Early Damage Detection for Partially Observed Structures with an Autoregressive Spectrum and Distance-Based Methodology

Vibration-based Structural Health Monitoring (SHM) methods often rely upon vibration responses measured with a pervasive network of sensors. In some cases, it does not look possible for technical and economic reasons to equip civil structures with a distributed sensing system. Hence, the amount of information to handle for damage detection may be seriously affected by environmental and/or operational variability, leading to false detection results. To address this challenge, we present a parametric spectral method based on AutoRegressive (AR) modeling to set the damage-sensitive structural features.
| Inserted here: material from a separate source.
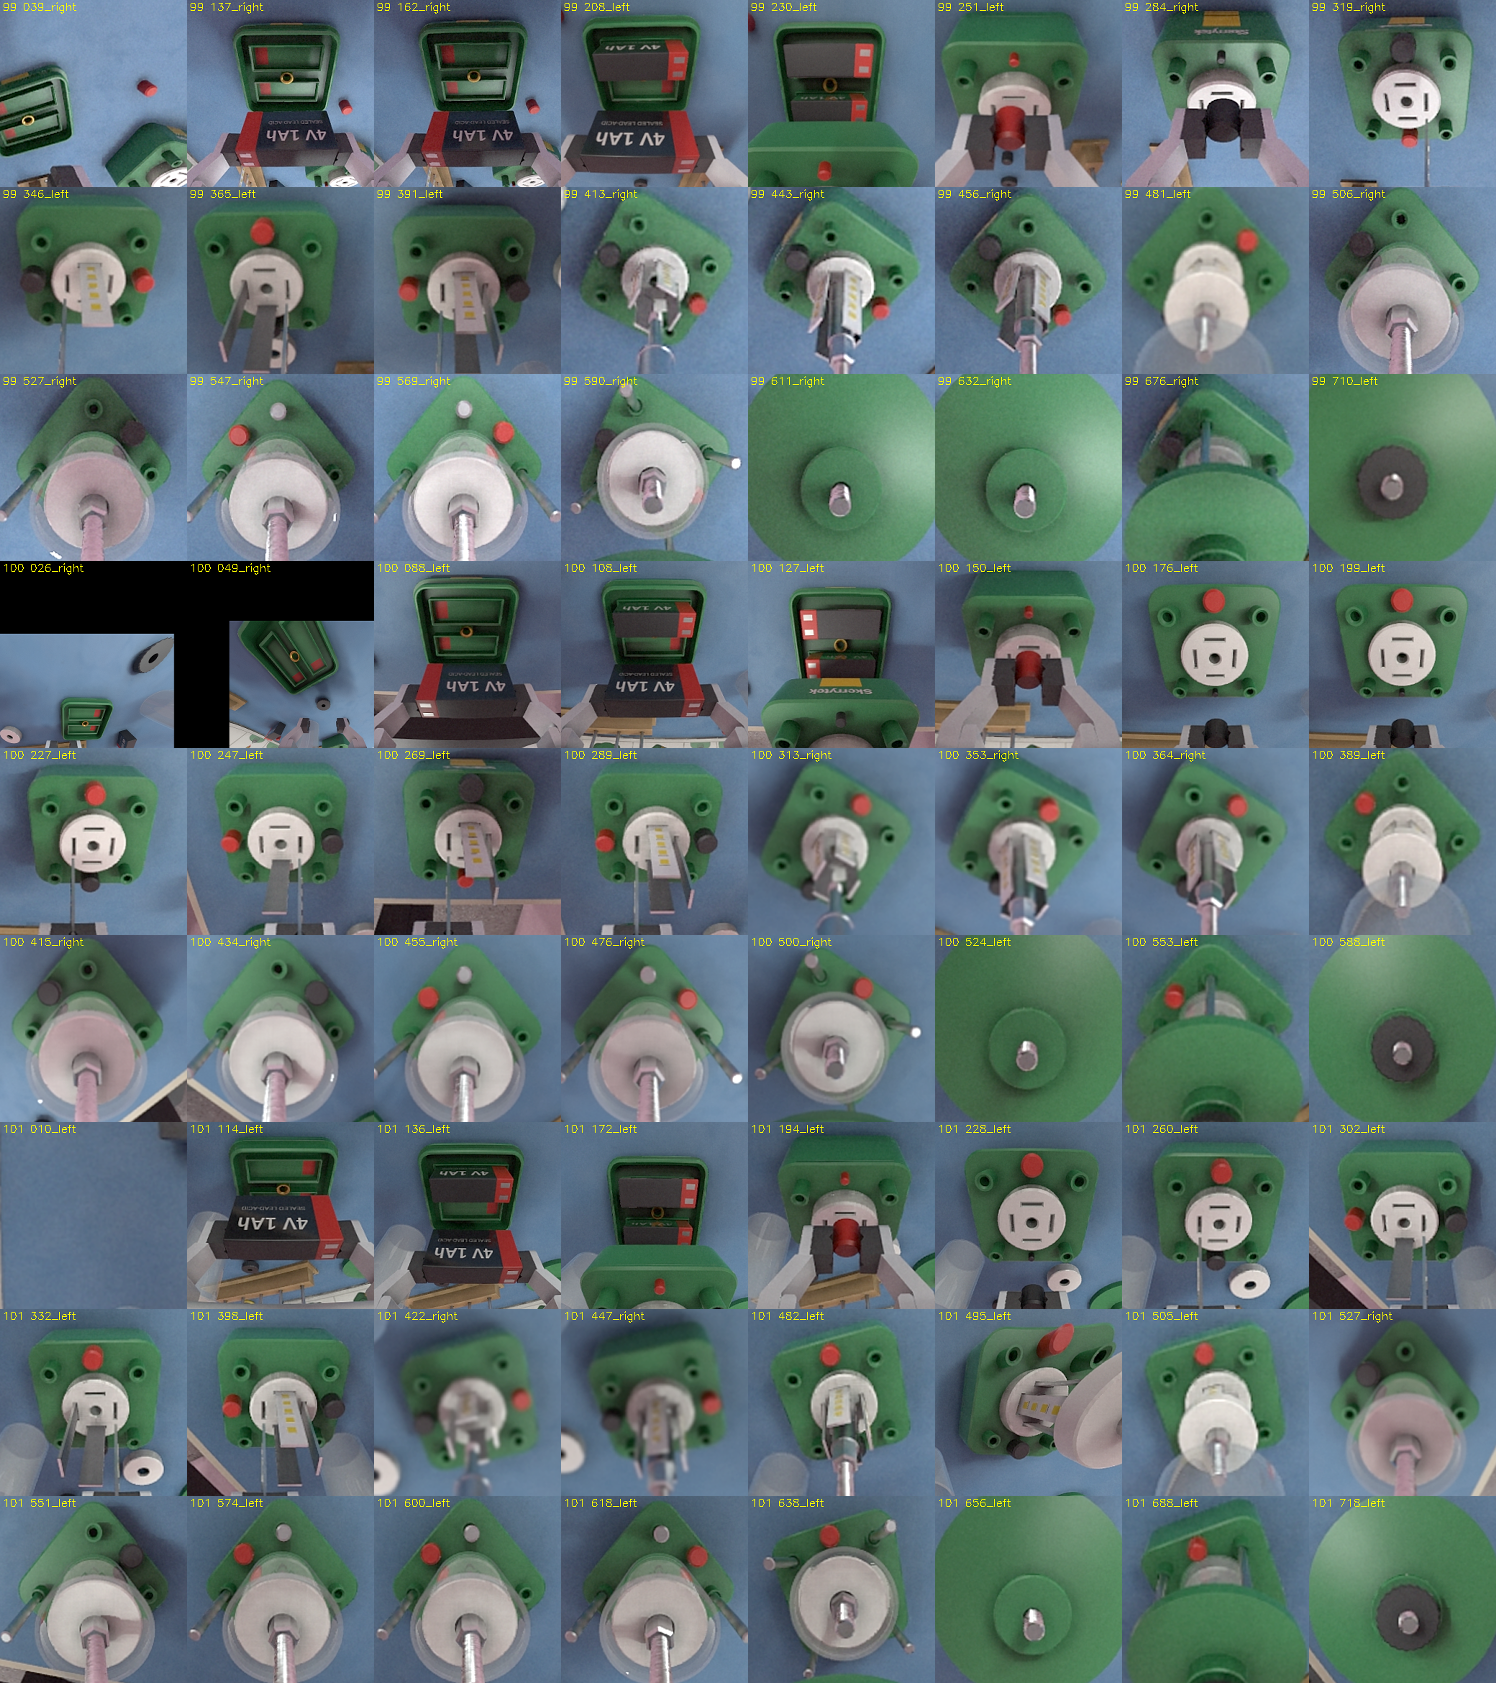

The spectra of the AR models associated with the normal and damaged conditions are collected into two matrices, to provide individual multivariate feature datasets in the frequency domain. By vectorising the matrices, two series of feature samples relevant to the normal and damaged conditions are obtained. To detect damage, the Logspectral distance method is adopted to measure the similarity between the two aforementioned feature vectors. The effectiveness and accuracy of the proposed approach are assessed through limited vibration data relevant to the IASC-ASCE benchmark problem. Results show that the AR spectrum stands as a reliable and sensitive feature for partially observed structures, hence in the case of limited sensor locations; additionally, the presented distance methodology succeeds in detecting early damage.